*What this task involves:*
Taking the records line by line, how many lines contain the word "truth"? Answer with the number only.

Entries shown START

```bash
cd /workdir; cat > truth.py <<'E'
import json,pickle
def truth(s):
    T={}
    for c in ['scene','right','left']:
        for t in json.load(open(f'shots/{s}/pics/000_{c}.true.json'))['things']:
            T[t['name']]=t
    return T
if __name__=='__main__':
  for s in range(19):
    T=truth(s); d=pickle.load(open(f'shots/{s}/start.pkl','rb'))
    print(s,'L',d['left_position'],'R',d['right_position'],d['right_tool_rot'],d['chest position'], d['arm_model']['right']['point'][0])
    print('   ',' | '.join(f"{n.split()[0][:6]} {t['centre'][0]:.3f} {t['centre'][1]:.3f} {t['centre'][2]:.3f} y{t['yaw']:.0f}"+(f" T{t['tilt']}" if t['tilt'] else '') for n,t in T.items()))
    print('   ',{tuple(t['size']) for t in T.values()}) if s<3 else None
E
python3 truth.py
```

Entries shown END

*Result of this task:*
4